Caracas, July 10 (RHC)-- International creditors holding Venezuelan debt pushed back on Juan Guaido’s restructuring plans Tuesday, adding to a series of ongoing national and international setbacks for the opposition lawmaker. Calling for a different “framework for talks and improved communications,” investors holding defaulted bonds seemed to have jumped off Guaido’s ship and now are instead hoping to fight a United States' executive order that would prevent asset seizures by investors, which would mean taking over the refiner Citgo Petroleum Corp.
Since gaining notoriety by unconstitutionally self-proclaiming “interim” president of Venezuela in a city square on January 23rd, Guaido’s short-lived political career continues its downward spiral. In April, the International Monetary Fund (IMF) reported that the majority of the organization’s executive committee members have failed to recognize Guaido’s claims.
And even though the majority of world leaders, including Russia and China, have not recognized Guaido’s so-called "leadership," the U.S. and its regional allies, especially the right-wing "Lima Group," continue to do so. But political observers say backing Guaido is becoming harder even to those “lackey” governments, as President Nicolas Maduro has referred to on many occasions, especially as corruption scandals have Guaido as the main leader of large scale operation regarding misuse of aid funds for Venezuelans in Colombia.
Meanwhile, the main committee of Venezuela creditors has decided to wait out the situation, instead of dealing with Guaido’s plan.

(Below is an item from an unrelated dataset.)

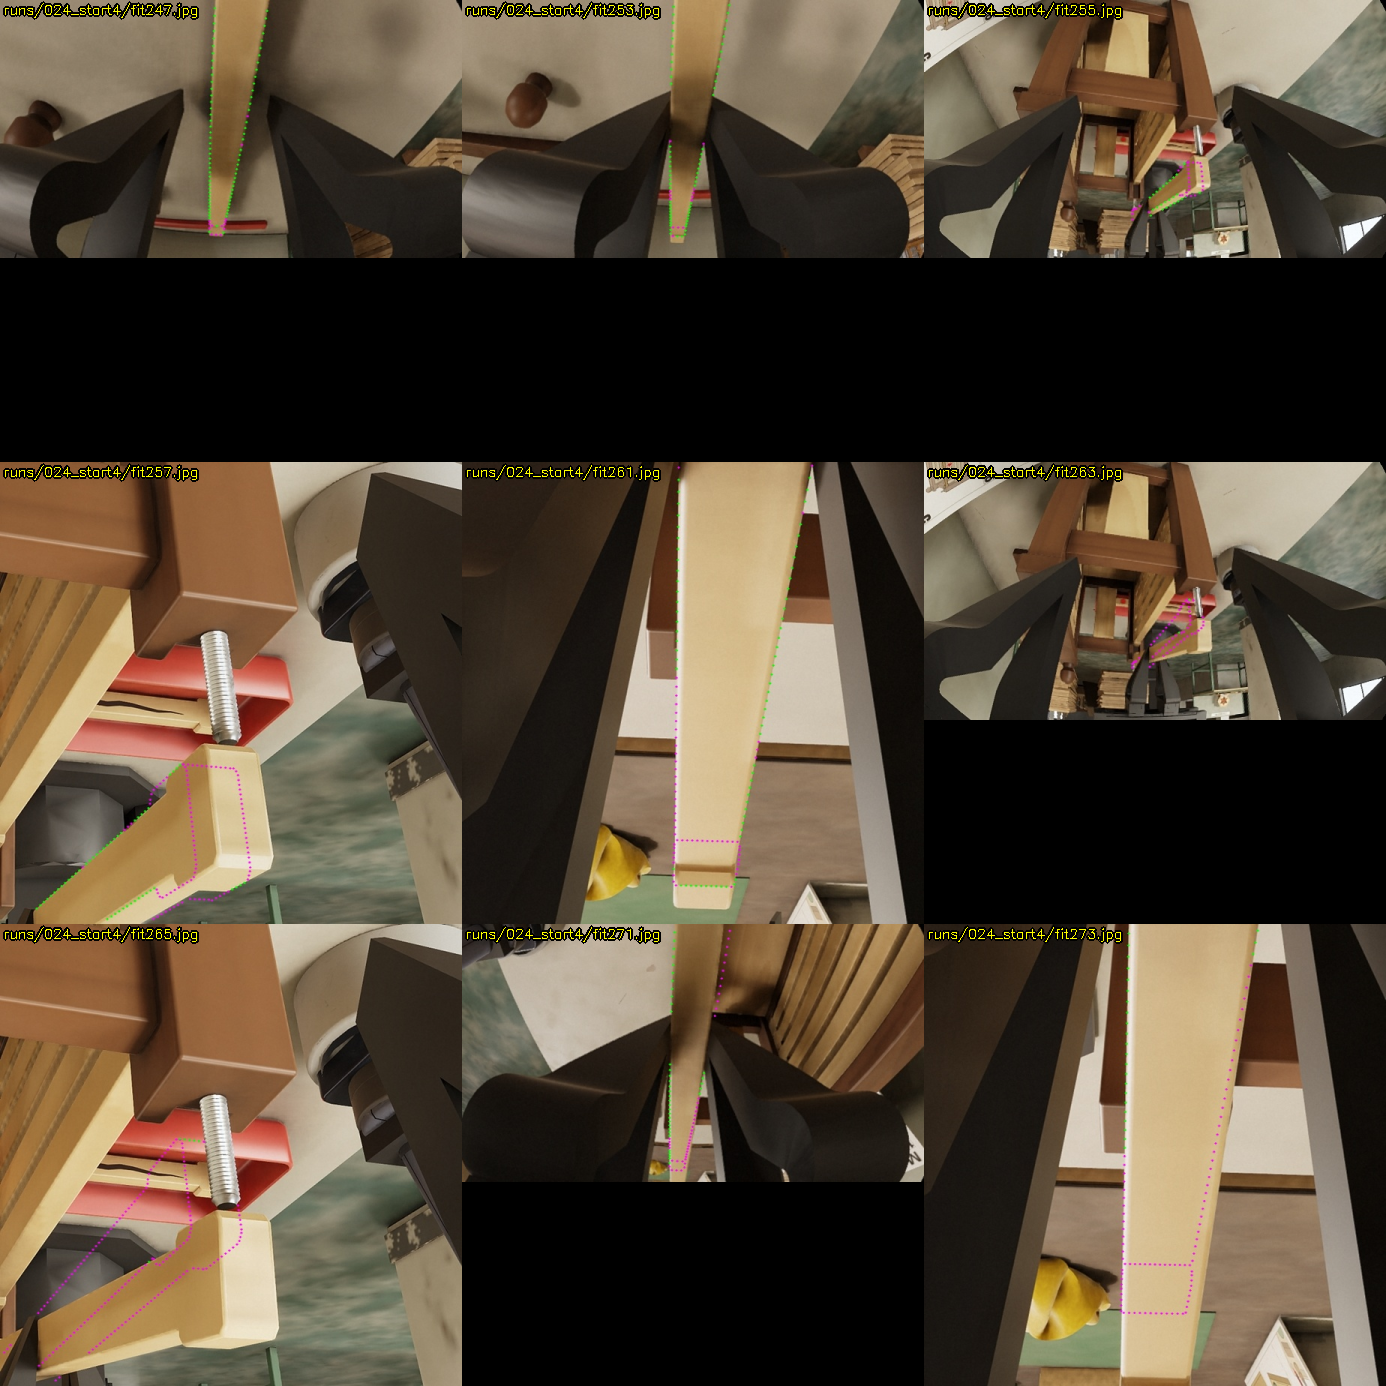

The defaulted debts are a result of economic warfare on Venezuela, as President Maduro has already tried to fulfill the country’s financial obligations.
As sanctions imposed by the U.S. have increased in number and intensity, the Venezuelan government has denounced that about as much as $30 billion of Venezuela’s assets have been frozen in foreign accounts, preventing any sort of use of those funds.